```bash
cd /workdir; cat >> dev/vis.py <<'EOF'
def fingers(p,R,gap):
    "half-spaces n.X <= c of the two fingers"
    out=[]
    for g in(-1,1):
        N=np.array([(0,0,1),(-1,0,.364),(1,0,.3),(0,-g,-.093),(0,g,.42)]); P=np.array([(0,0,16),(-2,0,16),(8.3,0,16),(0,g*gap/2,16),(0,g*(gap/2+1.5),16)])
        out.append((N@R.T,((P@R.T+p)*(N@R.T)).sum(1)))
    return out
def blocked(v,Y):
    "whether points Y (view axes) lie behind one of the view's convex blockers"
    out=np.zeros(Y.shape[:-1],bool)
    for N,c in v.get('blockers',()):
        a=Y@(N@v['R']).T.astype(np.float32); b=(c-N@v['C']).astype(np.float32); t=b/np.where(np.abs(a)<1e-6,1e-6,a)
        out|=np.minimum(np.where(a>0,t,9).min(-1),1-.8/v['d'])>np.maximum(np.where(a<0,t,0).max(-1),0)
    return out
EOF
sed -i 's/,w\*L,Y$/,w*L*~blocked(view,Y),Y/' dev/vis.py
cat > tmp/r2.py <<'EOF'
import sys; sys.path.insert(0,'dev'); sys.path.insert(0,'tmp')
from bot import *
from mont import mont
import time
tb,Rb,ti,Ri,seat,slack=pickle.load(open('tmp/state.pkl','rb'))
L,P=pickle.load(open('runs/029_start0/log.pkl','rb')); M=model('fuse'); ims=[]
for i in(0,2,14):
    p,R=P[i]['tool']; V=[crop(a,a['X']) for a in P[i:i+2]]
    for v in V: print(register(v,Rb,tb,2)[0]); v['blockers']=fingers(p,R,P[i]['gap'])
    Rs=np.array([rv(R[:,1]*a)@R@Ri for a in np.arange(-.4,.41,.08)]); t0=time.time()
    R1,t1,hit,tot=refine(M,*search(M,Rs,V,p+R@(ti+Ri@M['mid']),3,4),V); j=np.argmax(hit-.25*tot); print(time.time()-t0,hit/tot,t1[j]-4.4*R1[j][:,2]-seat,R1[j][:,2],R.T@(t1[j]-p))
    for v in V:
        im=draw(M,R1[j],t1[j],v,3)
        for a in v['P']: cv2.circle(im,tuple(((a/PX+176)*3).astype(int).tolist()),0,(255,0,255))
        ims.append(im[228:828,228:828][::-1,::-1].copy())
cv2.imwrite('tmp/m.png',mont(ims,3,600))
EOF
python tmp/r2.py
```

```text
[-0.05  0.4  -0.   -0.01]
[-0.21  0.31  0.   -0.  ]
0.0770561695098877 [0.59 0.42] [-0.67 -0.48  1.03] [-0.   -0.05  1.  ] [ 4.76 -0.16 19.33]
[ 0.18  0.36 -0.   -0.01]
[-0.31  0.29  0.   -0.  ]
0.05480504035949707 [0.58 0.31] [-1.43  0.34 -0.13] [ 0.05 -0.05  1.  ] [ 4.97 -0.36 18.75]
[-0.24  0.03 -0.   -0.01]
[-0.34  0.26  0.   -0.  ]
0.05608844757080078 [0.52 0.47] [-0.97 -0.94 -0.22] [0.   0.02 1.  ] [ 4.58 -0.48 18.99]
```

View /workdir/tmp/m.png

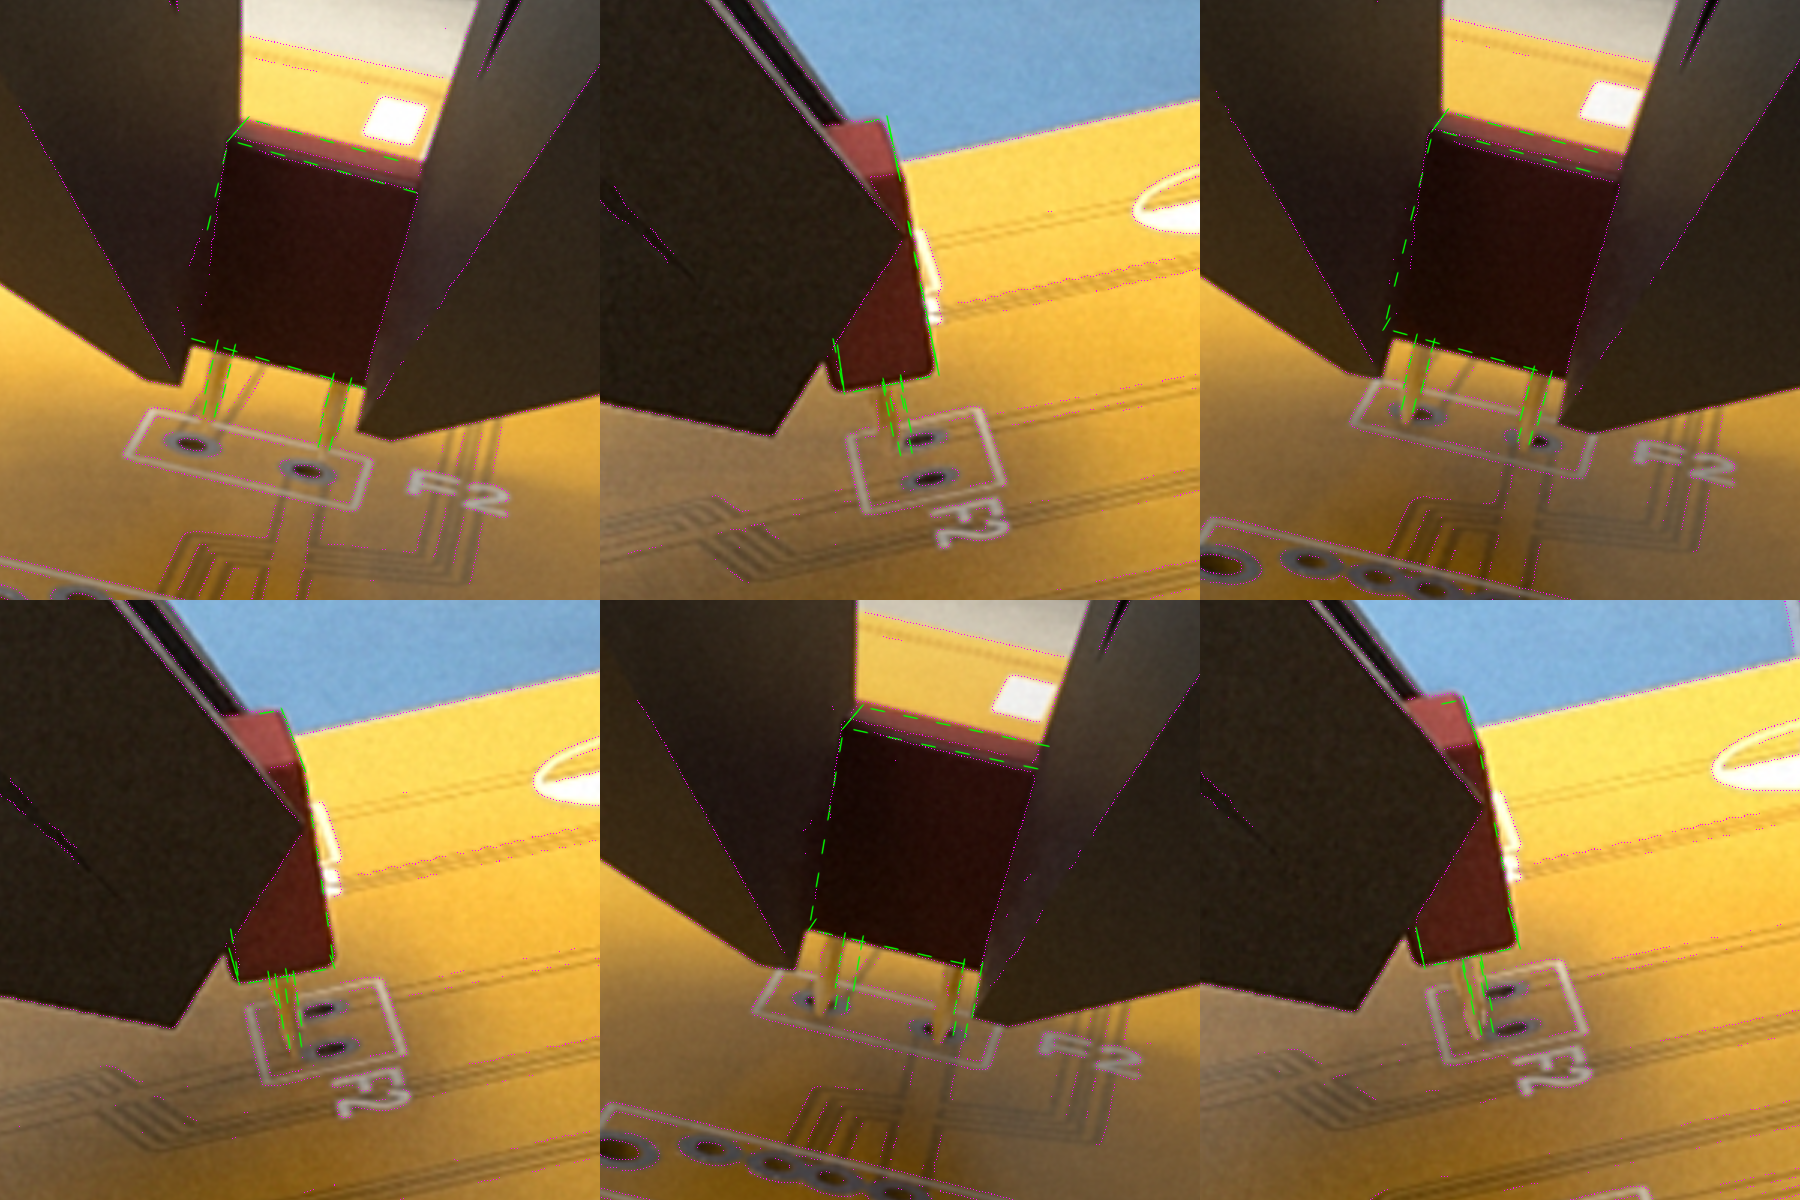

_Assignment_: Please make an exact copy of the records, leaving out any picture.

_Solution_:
```bash
cd /workdir; cat >> dev/vis.py <<'EOF'
def fingers(p,R,gap):
    "half-spaces n.X <= c of the two fingers"
    out=[]
    for g in(-1,1):
        N=np.array([(0,0,1),(-1,0,.364),(1,0,.3),(0,-g,-.093),(0,g,.42)]); P=np.array([(0,0,16),(-2,0,16),(8.3,0,16),(0,g*gap/2,16),(0,g*(gap/2+1.5),16)])
        out.append((N@R.T,((P@R.T+p)*(N@R.T)).sum(1)))
    return out
def blocked(v,Y):
    "whether points Y (view axes) lie behind one of the view's convex blockers"
    out=np.zeros(Y.shape[:-1],bool)
    for N,c in v.get('blockers',()):
        a=Y@(N@v['R']).T.astype(np.float32); b=(c-N@v['C']).astype(np.float32); t=b/np.where(np.abs(a)<1e-6,1e-6,a)
        out|=np.minimum(np.where(a>0,t,9).min(-1),1-.8/v['d'])>np.maximum(np.where(a<0,t,0).max(-1),0)
    return out
EOF
sed -i 's/,w\*L,Y$/,w*L*~blocked(view,Y),Y/' dev/vis.py
cat > tmp/r2.py <<'EOF'
import sys; sys.path.insert(0,'dev'); sys.path.insert(0,'tmp')
from bot import *
from mont import mont
import time
tb,Rb,ti,Ri,seat,slack=pickle.load(open('tmp/state.pkl','rb'))
L,P=pickle.load(open('runs/029_start0/log.pkl','rb')); M=model('fuse'); ims=[]
for i in(0,2,14):
    p,R=P[i]['tool']; V=[crop(a,a['X']) for a in P[i:i+2]]
    for v in V: print(register(v,Rb,tb,2)[0]); v['blockers']=fingers(p,R,P[i]['gap'])
    Rs=np.array([rv(R[:,1]*a)@R@Ri for a in np.arange(-.4,.41,.08)]); t0=time.time()
    R1,t1,hit,tot=refine(M,*search(M,Rs,V,p+R@(ti+Ri@M['mid']),3,4),V); j=np.argmax(hit-.25*tot); print(time.time()-t0,hit/tot,t1[j]-4.4*R1[j][:,2]-seat,R1[j][:,2],R.T@(t1[j]-p))
    for v in V:
        im=draw(M,R1[j],t1[j],v,3)
        for a in v['P']: cv2.circle(im,tuple(((a/PX+176)*3).astype(int).tolist()),0,(255,0,255))
        ims.append(im[228:828,228:828][::-1,::-1].copy())
cv2.imwrite('tmp/m.png',mont(ims,3,600))
EOF
python tmp/r2.py
```

```text
[-0.05  0.4  -0.   -0.01]
[-0.21  0.31  0.   -0.  ]
0.0770561695098877 [0.59 0.42] [-0.67 -0.48  1.03] [-0.   -0.05  1.  ] [ 4.76 -0.16 19.33]
[ 0.18  0.36 -0.   -0.01]
[-0.31  0.29  0.   -0.  ]
0.05480504035949707 [0.58 0.31] [-1.43  0.34 -0.13] [ 0.05 -0.05  1.  ] [ 4.97 -0.36 18.75]
[-0.24  0.03 -0.   -0.01]
[-0.34  0.26  0.   -0.  ]
0.05608844757080078 [0.52 0.47] [-0.97 -0.94 -0.22] [0.   0.02 1.  ] [ 4.58 -0.48 18.99]
```

View /workdir/tmp/m.png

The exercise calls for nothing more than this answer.